Rasional : kecepatan biasanya mencapai kedalaman pernafasan bervariasi tergantung derajat gagal nafas. Expansi dada terbatas yang berhubungan dengan atelektasis dan atau nyeri dada
2. Auskultasi bunyi nafas dan catat adanya bunyi nafas seperti krekels, wheezing.
Rasional : ronki dan wheezing menyertai obstruksi jalan nafas / kegagalan pernafasan.
3. Tinggikan kepala dan bantu mengubah posisi.
Rasional : duduk tinggi memungkinkan ekspansi paru dan memudahkan pernafasan.
4. Observasi pola batuk dan karakter sekret.
Rasional : Kongesti alveolar mengakibatkan batuk sering/iritasi.
5. Dorong/bantu pasien dalam nafas dan latihan batuk.
Rasional : dapat meningkatkan/banyaknya sputum dimana gangguan ventilasi dan ditambah ketidak nyaman upaya bernafas.
6. Kolaborasi
a Berikan oksigen tambahan
b Berikan humidifikasi tambahan misalnya : nebulizer
Rasional : memaksimalkan bernafas dan menurunkan kerja nafas, memberikan kelembaban pada membran mukosa dan membantu pengenceran sekret.
Diagnosa 3 :
Gangguan nutrisi kurang dari kebutuhan tubuh berhubungan dengan intake yang tidak adekuat.
Tujuan :
Kebutuhan nutrisi dapat terpenuhi.
Kriteria hasil :
Keadaan umum baik, mukosa bibir lembab, nafsu makan baik, tekstur kulit baik, klien menghabiskan porsi makan yang disediakan, bising usus 6-12 kali/menit, berat badan dalam batas normal.
Intervensi :
1. Kaji status nutrisi klien (tekstur kulit, rambut, konjungtiva).
Rasional : menentukan dan membantu dalam intervensi selanjutnya.
2. Jelaskan pada klien tentang pentingnya nutrisi bagi tubuh.
Rasional : peningkatan pengetahuan klien dapat menaikan partisipasi bagi klien dalam asuhan keperawatan.
3. Timbang berat badan dan tinggi badan.
Rasional : Penurunan berat badan yang signifikan merupakan indikator kurangnya nutrisi.
4. Anjurkan klien minum air hangat saat makan.
Rasional : air hangat dapat mengurangi mual.
5. Anjurkan klien makan sedikit-sedikit tapi sering
Rasional : memenuhi kebutuhan nutrisi klien.
6. Kolaborasi
a Konsul dengan tim gizi/tim mendukung nutrisi.
Rasional : menentukan kalori individu dan kebutuhan nutrisi dalam pembatasan.
b Berikan obat sesuai indikasi.
c Vitamin B squrb 2×1.
Rasional : defisiensi vitamin dapat terjadi bila protein dibatasi.
d Antiemetik rantis 2×1
Rasional : untuk menghilangkan mual / muntah.

Diagnosa 4 :
Intoleransi aktivitas berhubungan dengan kelemahan fisik.
Tujuan :
Klien dapat melakukan aktivitas sehari-hari secara mandiri.
Kriteria hasil :
KU klien baik, badan tidak lemas, klien dapat beraktivitas secara mandiri, kekuatan otot terasa pada skala sedang
Intervensi :
1. Evaluasi respons pasien terhadap aktivitas.
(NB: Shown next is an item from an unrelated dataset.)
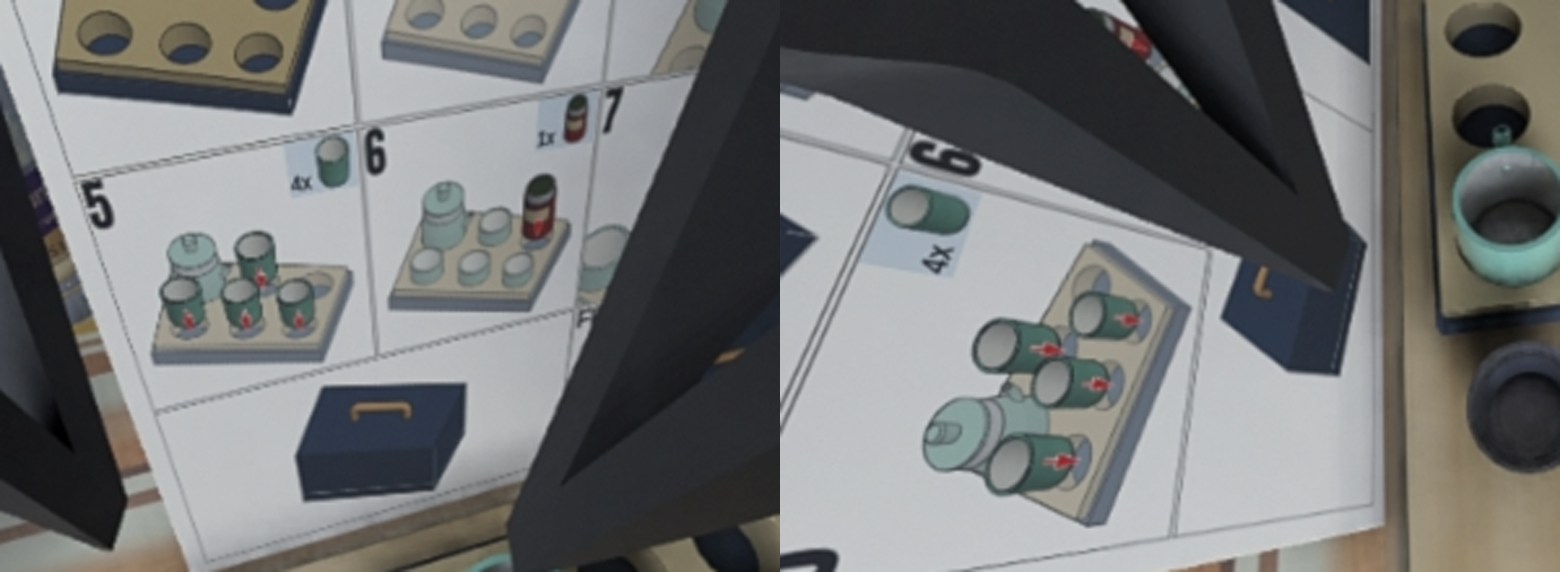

Catat laporan dyspnea peningkatan kelemahan/kelelahan dan perubahan tanda vital selama dan setelah aktivitas.
Rasional : menetapkan kebutuhan/kemampuan pasien dan memudahkan pilihan intervensi.
2. Jelaskan pentingnya istirahat dalam rencana pengobatan dan perlunya keseimbangan aktivitas dan istirahat.
Rasional : Tirah baring dipertahankan selama fase akut untuk menurunkan kebutuhan metabolik, menghemat energi untuk penyembuhan.
3. Bantu pasien memilih posisi nyaman untuk istirahat dan atau tidur.
Rasional : pasien mungkin nyaman dengan kepala tinggi atau menunduk kedepan meja atau bantal.
4. Bantu aktivitas keperawatan diri yang diperlukan. Berikan kemajuan peningkatan aktivitas selama fase penyembuhan.
Rasional :meminimalkan kelelahan dan membantu keseimbangan suplai dan kebutuhan oksigen.
5. Berikan lingkungan tenang dan batasi pengunjung selama fase akut sesuai indikasi.
Rasional : menurunkan stress dan rangsangan berlebihan meningkatkan istirahat.
Diagnosa 5 :
Kurangnya pengetahuan tentang proses penyakitnya berhubungan dengan kurangnya informasi
Tujuan :
Pengetahuan klien tentang proses penyakit menjadi bertambah.
Kriteria hasil :
Mencari tentang proses penyakit :
1. Klien mengerti tentang definisi asma
2. Klien mengerti tentang penyebab dan pencegahan dari asma
3. Klien mengerti komplikasi dari asma
Intervensi :
1. Diskusikan aspek ketidak nyamanan dari penyakit, lamanya penyembuhan, dan harapan kesembuhan.
Rasional : informasi dapat manaikkan koping dan membantu menurunkan ansietas dan masalah berlebihan.
2. Berikan informasi dalam bentuk tertulis dan verbal.
Rasional : kelemahan dan depresi dapat mempengaruhi kemampuan untuk mangasimilasi informasi atau mengikuti program medik.
3. Tekankan pentingnya melanjutkan batuk efektif atau latihan pernafasan.
Rasional : selama awal 6-8 minggu setelah pulang, pasien beresiko besar untuk kambuh dari penyakitnya.
4. Identifikasi tanda atau gejala yang memerlukan pelaporan pemberi perawatan kesehatan.
Rasional : upaya evaluasi dan intervensi tepat waktu dapat mencegah meminimalkan komplikasi.
5. Buat langkah untuk meningkatkan kesehatan umum dan kesejahteraan, misalnya : istirahat dan aktivitas seimbang, diet baik.
Rasional : menaikan pertahanan alamiah atau imunitas, membatasi terpajan pada patogen.
Evaluasi
a. Jalan nafas kembali efektif.
b. Pola nafas kembali efektif.
c. Kebutuhan nutrisi dapat terpenuhi.
d. Klien dapat melakukan aktivitas sehari-hari secara mandiri.
e. Pengetahuan klien tentang proses penyakit menjadi bertambah.

DAFTAR PUSTAKA
Baratawidjaja, K. (1990) “Asma Bronchiale”, dikutip dari Ilmu Penyakit Dalam, Jakarta : FK UI.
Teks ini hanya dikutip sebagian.